When buying a home, there are a multiple unfamiliar terms and phrases you’ll hear throughout the home buying processes. Private Mortgage Insurance (PMI) is a big part of the loan process, and important for you to understand before closing on your home loan. Here are some common private mortgage insurance questions and answers to guide you down the right path.
Common Private Mortgage Insurance Questions
What is private mortgage insurance?
PMI is a type of mortgage insurance you are required to pay if you pay less than 20% down on a loan. This insurance protects the lender if you stop making your mortgage payments and end up in a foreclosure situation.
How much private mortgage insurance will I need to pay?
PMI fees vary among borrowers depending on the amount of the loan, how much the borrower pays down, and the borrower’s credit score. They generally vary from 0.3 percent to about 1.5 percent of the original loan amount per year. In simple terms, if you are considered a threat or high risk to the lender, you may be required to pay PMI in your monthly mortgage payments.

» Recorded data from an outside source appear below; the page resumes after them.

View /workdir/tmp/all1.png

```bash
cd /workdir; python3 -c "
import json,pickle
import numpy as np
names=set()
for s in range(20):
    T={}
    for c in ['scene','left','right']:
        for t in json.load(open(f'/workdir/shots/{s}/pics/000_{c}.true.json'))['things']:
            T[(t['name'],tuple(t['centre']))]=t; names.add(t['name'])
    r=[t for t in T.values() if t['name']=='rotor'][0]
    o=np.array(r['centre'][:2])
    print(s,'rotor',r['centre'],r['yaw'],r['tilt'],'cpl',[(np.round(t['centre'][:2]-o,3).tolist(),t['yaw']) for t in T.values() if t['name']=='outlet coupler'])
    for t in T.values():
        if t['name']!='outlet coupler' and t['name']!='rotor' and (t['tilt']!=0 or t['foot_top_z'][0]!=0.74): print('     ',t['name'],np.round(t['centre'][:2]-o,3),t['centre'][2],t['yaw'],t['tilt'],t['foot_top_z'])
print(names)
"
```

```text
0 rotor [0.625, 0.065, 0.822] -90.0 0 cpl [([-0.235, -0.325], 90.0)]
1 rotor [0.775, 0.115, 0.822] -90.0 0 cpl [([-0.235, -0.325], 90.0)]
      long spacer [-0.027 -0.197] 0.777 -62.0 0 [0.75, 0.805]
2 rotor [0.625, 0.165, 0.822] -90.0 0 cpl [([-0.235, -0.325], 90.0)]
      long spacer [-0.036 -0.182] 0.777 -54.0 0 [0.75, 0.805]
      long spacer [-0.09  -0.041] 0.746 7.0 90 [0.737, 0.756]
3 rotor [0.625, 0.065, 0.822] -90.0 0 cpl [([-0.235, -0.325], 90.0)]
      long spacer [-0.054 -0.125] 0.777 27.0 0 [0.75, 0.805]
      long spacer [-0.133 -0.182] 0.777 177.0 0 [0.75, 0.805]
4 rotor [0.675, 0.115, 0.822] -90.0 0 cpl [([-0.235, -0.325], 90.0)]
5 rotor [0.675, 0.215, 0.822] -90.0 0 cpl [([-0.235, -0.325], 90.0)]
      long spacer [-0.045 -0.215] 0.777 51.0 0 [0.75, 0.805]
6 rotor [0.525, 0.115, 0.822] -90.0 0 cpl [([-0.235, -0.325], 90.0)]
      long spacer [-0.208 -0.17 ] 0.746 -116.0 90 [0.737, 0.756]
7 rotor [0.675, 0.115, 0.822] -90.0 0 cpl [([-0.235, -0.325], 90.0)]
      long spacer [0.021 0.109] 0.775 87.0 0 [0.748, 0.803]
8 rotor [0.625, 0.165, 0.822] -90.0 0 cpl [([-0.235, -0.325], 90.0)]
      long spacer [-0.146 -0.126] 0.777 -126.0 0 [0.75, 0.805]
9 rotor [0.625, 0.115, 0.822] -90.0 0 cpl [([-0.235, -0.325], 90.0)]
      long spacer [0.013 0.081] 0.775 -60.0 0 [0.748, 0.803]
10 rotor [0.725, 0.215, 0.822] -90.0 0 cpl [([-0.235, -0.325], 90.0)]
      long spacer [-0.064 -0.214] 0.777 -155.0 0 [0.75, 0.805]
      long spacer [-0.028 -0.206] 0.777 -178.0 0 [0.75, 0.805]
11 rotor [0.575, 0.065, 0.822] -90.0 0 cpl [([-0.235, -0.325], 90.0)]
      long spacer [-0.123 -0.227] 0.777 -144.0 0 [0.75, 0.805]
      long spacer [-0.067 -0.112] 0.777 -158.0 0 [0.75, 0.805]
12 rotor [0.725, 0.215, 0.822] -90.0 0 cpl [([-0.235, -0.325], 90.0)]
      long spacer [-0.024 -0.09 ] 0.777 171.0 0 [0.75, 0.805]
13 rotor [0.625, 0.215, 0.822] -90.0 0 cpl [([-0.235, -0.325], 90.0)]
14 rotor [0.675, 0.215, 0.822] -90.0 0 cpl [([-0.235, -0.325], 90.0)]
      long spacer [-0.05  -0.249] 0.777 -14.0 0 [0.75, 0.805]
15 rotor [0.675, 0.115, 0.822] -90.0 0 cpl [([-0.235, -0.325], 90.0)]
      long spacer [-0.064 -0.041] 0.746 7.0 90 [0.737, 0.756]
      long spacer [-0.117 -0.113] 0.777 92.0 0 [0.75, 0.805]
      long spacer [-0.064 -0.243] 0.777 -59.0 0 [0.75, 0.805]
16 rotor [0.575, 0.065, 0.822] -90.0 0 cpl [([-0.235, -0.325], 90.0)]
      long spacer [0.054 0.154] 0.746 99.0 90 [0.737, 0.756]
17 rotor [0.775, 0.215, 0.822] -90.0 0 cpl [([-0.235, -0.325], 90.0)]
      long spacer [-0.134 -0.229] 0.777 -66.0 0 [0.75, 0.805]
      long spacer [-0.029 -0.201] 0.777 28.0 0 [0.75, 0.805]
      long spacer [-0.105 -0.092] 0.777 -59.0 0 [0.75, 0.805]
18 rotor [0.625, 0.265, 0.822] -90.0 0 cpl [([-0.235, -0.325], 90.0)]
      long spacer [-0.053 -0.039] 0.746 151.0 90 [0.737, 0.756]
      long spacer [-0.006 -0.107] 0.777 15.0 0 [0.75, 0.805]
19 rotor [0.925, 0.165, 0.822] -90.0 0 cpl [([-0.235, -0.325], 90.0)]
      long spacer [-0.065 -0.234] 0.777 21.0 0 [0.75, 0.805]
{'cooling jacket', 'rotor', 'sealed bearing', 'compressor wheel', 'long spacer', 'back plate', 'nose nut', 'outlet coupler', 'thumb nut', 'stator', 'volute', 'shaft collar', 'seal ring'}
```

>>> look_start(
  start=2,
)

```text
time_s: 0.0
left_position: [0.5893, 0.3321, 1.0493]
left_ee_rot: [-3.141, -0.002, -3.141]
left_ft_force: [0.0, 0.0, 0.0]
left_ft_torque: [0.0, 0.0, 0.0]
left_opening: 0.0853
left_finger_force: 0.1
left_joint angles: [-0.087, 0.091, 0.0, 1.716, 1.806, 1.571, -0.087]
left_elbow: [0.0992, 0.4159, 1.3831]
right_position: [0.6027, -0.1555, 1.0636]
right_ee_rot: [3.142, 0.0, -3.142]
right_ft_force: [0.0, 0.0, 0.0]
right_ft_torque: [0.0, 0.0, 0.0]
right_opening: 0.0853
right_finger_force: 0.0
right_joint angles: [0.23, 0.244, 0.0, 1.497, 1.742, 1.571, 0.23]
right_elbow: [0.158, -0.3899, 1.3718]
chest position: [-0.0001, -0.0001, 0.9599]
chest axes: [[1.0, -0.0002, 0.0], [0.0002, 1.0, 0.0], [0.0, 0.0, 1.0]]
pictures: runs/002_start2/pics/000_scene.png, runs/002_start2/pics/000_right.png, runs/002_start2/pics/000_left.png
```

You may be considered high risk if you’ve sold multiple homes recently, have been through a disclosure, or have an unsteady or undocumented income. Your loan officer will discuss any concerns with you and require proper documentation.
How do I get rid of PMI?
The remove private mortgage insurance, you must have at least 20% equity in the home. Once you have paid down the mortgage balance to 80% of the home’s original appraised value, you are able to ask you lender to remove the PMI. With an FHA loan, once you pay your debt to 78% of the home’s value, the FHA cancels your mortgage insurance.
Is it worth it to refinance to eliminate PMI?
If you have collected enough equity to eliminate your mortgage insurance, it may be worth it to talk with your lender to refinance your home. Refinancing is generally a good idea when you want to lower the interest rate on your existing loan. If interest rates have sky rocketed since you starting paying on your loan, it may not be worth it to refinance as you may not be saving money at that point.
Why Pay for PMI?
Paying private mortgage insurance is often necessary as first time home buyers aren’t able to pay 20% down on their first home. However, it’s important that you understand the terms of your private mortgage insurance and calculate your loan to value to avoid paying it longer than absolutely necessary.